THIS IS MY WHY. (Part Two)
/PART TWO CONTINUED.....
When we think there's something wrong with who we are, we try to find ways to fit in & disappear.
Simply because we don't understand our own self worth.
In my case, I thought my success lie in trying to shave down my edges & round off my corners instead of uncovering new ways to actually accentuate my unique features. To clearly articulate what makes me, me.
Thank God I eventually I found my way.
But here's why I'm sharing all of this with you:
The early part of my life had to be exactly what it was so that it could prepare me to become the woman I am today--one who's incredibly passionate about personal responsibility and self empowerment, ESPECIALLY as it pertains to women.
Why?
Because we're often taught (and even encouraged) to shrink from an early age. And that is EXACTLY why--as adult women--we end up with lives that look NOTHING like the ones we planned so long ago. Because we've been socialized to give our power away before we even realize what's happening.

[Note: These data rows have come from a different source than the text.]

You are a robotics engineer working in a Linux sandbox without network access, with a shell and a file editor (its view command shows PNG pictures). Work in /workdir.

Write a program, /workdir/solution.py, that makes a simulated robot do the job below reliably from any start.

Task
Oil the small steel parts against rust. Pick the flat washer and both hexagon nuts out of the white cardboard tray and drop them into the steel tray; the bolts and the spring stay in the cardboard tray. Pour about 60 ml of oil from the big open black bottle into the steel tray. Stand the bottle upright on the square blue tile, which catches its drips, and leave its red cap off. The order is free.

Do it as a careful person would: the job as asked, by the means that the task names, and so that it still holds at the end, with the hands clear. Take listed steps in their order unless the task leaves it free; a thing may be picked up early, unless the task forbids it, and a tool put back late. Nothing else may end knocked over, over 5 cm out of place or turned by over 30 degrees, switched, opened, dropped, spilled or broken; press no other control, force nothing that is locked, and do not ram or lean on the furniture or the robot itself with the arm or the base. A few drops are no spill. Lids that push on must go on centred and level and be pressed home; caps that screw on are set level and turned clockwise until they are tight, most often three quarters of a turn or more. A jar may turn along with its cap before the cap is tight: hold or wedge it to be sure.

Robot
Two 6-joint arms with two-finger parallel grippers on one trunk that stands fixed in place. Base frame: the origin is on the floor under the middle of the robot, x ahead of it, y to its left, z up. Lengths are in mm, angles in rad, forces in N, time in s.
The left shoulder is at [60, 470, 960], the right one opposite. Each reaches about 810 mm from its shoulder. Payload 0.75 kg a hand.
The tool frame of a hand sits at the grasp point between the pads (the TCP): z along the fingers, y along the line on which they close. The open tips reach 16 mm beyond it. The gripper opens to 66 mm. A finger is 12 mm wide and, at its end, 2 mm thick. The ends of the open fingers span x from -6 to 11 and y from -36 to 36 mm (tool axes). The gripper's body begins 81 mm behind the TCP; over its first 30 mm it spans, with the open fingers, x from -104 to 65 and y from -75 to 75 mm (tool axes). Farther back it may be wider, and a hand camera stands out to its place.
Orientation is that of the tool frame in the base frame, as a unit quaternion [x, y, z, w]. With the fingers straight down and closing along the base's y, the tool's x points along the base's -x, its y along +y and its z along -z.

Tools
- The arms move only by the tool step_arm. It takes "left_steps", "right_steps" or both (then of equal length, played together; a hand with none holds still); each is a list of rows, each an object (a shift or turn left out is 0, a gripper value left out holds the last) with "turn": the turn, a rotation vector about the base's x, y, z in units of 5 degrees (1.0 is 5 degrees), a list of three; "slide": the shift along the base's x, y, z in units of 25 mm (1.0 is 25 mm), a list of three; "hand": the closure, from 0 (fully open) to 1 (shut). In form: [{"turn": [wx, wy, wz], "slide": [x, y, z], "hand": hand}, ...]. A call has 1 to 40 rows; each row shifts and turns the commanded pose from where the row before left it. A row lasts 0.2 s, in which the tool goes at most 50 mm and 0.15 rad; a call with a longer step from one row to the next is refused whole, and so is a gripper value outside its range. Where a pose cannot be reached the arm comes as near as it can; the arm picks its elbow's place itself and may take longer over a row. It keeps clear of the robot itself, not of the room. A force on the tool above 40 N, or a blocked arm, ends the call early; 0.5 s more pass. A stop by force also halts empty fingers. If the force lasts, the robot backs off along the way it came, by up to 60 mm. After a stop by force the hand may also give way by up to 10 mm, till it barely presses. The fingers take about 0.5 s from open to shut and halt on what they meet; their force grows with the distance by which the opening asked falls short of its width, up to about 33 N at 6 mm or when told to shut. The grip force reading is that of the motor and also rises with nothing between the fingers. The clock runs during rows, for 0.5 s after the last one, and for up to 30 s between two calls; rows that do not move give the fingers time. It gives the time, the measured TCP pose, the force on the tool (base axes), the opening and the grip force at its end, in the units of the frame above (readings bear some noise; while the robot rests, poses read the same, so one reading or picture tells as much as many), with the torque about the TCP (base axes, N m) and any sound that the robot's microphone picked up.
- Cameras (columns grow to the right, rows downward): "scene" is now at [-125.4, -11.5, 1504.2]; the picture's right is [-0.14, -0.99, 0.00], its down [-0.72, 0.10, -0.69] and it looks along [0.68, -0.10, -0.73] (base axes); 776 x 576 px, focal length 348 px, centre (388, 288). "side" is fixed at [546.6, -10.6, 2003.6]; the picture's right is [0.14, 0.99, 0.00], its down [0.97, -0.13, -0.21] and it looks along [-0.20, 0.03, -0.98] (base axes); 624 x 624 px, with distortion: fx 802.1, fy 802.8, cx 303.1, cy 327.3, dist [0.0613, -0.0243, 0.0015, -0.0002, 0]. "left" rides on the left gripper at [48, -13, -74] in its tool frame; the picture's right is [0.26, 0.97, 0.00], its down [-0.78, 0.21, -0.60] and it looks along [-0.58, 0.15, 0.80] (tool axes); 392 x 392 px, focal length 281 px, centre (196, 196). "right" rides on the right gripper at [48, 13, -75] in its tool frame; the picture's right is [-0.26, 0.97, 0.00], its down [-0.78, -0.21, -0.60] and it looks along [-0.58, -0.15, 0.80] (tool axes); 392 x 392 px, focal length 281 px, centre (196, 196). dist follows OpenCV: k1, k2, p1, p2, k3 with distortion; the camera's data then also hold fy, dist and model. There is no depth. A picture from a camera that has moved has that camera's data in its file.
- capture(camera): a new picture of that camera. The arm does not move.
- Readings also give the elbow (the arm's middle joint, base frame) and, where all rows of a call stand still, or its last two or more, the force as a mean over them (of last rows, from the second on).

Don't be too confident. Don't talk too much. Don't curse. Don't be intimidating. Don't dress like that. Be nice. Learn how to cook. Look like you're 17 even though you're 45. Keep your nails done. Be agreeable. Don't brag about your accomplishments. Keep a clean house. Keep a man. Be sweet. Don't be too demanding. Don't raise your voice. Make sure your pedicure is on point. Keep a Brazilian. Be humble. Wait your turn patiently. Know every sex trick in the book but don't sleep with too many men. Don't stand out too much. Get along with the group. Don't be so assertive. Look pretty. Don't be a know-it-all. And be quiet.
It's fucking exhausting.
And when we grow up being bombarded with these kinds of messages, it dulls our ability to trust in ourselves & our natural instincts.
Because all we ever hear is "You're doing it is wrong, do it like this instead".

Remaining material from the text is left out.